The New Southgate and Friern Barnet Social Club gets busy on a Friday night. A pint of lager is 80 pence. The seats are all red and plush; strips of tinsel are hung round the sides of the main room, and men are gathered round a large satellite television set which stands in the corner nearest the dancefloor. The place used to be a church. It was made into a social club in 1893, and then jazzed up in the Sixties. There are some women in the downstairs lounge watching Coronation Street. There are three bored teenagers wrapped around a fruit machine. A man in a fluffy cardigan sits behind a table marked ‘Loan Club’. And up the back, huddled around a couple of formica tables, surrounded by boards listing the names of past trophy winners, are the men of the pigeon club. There are ten of them. Three of them are builders, some are retired, one or two do this and that, and Bob, the chairman, owns a little factory. Eventually, after a deal of slagging and small beers, they retire to a committee room through the back.

At the last meeting they discussed the case of a man who was disqualified because of a dodgy clock. What happens in a race is that all the pigeons are taken to a point far distant – sometimes over in another county, sometimes in another country. They each have bands on their feet, and all the birds are let go by an adjudicator. The pigeons race back – navigating God knows how – and when they reach their home lofts the respective fanciers will take off the band and punch them into a special clock, which registers the time of arrival. The one with the shortest time wins. The ten men discuss the evidence of the bad clock like lawyers. Each of them has a different style of argument, a different attention span, a different beak. But they all join in on the jokes.

The chairman is firm. When someone comes in selling lottery tickets he allows the main business to be sacrificed to the general hilarity for a moment, then he tells the salesman to leave them alone. ‘Yeh, piss off and clean your windows,’ says the comedian. They try to make plans for their annual prize-giving, which might take place in the ‘Apollo Suite’ of a local restaurant. They are having trouble getting numbers now, and last year the place was more than half empty. ‘It’s a struggle,’ says a quiet one, ‘when you’ve got to beg people to come to a dinner and dance. We’ll end up having it in the back of a pub somewhere.’ They check over the club’s accounts.

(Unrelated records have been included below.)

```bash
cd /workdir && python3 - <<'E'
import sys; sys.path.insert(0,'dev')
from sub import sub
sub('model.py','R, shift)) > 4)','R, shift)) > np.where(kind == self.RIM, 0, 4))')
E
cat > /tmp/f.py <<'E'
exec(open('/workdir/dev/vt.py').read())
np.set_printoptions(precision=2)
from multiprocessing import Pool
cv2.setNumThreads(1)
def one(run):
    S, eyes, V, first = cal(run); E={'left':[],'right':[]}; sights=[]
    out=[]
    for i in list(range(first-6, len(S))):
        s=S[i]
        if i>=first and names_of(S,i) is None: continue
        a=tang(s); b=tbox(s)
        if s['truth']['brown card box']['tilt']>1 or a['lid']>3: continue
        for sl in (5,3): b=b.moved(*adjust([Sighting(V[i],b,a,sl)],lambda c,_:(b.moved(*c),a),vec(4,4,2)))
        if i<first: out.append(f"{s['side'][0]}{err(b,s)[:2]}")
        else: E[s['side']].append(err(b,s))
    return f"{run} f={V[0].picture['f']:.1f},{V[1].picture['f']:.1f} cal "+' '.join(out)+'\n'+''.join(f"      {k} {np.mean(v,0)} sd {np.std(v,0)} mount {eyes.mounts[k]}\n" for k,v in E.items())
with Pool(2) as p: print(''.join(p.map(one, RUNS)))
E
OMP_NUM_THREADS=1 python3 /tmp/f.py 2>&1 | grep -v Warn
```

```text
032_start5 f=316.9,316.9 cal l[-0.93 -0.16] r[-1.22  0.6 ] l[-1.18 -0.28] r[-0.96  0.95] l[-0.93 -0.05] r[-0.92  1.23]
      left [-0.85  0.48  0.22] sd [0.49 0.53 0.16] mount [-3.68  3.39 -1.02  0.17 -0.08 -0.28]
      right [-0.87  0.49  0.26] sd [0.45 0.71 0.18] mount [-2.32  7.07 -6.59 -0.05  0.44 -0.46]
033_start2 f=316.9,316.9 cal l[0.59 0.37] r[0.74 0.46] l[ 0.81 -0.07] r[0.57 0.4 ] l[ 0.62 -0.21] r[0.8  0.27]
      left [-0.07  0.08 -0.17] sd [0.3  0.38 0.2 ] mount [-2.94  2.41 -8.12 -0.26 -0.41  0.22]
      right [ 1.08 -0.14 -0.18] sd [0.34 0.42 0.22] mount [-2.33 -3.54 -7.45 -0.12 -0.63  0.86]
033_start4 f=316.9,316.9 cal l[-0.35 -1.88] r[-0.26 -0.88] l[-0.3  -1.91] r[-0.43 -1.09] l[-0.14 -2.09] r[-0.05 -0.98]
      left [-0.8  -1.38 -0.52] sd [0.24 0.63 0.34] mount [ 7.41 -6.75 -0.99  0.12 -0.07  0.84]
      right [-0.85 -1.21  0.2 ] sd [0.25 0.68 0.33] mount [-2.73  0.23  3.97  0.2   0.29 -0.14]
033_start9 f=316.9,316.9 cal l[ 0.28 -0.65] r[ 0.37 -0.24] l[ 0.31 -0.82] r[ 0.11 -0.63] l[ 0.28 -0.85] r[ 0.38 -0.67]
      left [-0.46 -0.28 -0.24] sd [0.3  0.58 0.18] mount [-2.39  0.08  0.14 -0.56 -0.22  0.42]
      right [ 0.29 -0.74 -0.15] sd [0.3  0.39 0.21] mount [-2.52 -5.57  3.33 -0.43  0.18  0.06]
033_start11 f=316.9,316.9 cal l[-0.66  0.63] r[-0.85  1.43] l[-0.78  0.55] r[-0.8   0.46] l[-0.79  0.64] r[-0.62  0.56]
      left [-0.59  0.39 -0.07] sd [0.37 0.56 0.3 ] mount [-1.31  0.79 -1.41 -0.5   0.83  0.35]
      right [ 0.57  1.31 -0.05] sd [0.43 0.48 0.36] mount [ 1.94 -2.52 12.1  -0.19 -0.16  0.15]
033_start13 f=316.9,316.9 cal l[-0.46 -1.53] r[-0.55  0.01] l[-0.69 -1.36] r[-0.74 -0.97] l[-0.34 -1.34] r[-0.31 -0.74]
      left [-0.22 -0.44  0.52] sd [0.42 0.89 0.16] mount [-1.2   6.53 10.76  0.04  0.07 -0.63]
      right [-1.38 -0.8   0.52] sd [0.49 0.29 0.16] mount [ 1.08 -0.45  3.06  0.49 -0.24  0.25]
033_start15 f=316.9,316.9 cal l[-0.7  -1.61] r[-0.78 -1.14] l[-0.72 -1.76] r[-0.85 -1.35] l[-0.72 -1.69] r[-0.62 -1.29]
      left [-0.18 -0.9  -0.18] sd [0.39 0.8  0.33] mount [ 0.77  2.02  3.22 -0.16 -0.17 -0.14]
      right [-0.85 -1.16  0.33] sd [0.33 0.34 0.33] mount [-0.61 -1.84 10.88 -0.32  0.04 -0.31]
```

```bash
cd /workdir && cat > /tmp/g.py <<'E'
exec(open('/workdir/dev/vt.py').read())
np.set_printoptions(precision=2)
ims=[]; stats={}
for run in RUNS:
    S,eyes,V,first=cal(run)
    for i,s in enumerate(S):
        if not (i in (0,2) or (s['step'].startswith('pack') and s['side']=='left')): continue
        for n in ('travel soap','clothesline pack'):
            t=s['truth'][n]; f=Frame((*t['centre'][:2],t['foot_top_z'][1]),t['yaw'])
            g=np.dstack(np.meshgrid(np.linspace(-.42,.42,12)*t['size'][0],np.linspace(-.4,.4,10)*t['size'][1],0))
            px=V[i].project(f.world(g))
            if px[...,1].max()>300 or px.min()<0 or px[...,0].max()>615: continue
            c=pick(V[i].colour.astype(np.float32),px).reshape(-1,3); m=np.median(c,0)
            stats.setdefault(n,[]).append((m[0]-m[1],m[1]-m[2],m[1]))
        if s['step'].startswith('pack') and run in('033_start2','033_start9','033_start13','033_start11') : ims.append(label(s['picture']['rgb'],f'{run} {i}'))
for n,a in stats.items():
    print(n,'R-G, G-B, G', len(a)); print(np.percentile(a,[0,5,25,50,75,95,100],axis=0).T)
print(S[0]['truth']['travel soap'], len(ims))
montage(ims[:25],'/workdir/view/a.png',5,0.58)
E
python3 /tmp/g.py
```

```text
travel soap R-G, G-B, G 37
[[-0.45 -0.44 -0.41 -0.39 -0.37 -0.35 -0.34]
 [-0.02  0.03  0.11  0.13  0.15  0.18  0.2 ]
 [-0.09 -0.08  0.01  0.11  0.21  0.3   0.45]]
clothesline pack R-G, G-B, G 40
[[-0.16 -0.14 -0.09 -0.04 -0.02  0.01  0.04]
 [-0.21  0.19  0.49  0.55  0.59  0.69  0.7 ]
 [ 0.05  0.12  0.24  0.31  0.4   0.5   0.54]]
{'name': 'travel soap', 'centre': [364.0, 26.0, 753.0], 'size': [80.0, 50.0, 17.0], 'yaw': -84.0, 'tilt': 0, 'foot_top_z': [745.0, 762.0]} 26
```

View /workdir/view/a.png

‘It says flowers on here. Somebody died, I suppose.’

‘There was 25 fliers in my street at One time,’ says the comedian. ‘Now I’m the only one.’

‘That’s right,’ says Colin Osman, ‘look at how the clubs have disappeared. East Finchley. Gone. Potter’s Bar, Gone. New Barnet. Closed.’

‘That’s the way of it,’ says the chairman, ‘they all want to be on the Internet now. Flying on the Internet. No outdoor stuff – all screens. The youngest fanciers are now in their forties.’

Out in the foyer the women begin to arrive in their perfume. Deep inside the main room, someone is testing a snare drum. The walls nearest to the street are covered with pictures. Special visits, dances, fundraisings. A Coronation party on the road outside the club, 1952. Men in long shorts, shoulder to shoulder, with a ball at their feet, 1938. Girls in gowns, with soft shoes and a silver trophy, 1960. Boys with cigarettes, brown uniforms, along the wall outside, 1945. And orange-coloured polaroids of dancers and winners in all the years since.

Colin Osman and the others close the meeting for another month. Most of them won’t be staying for the band and bingo. Their business is done, and each is in a hurry to get back home.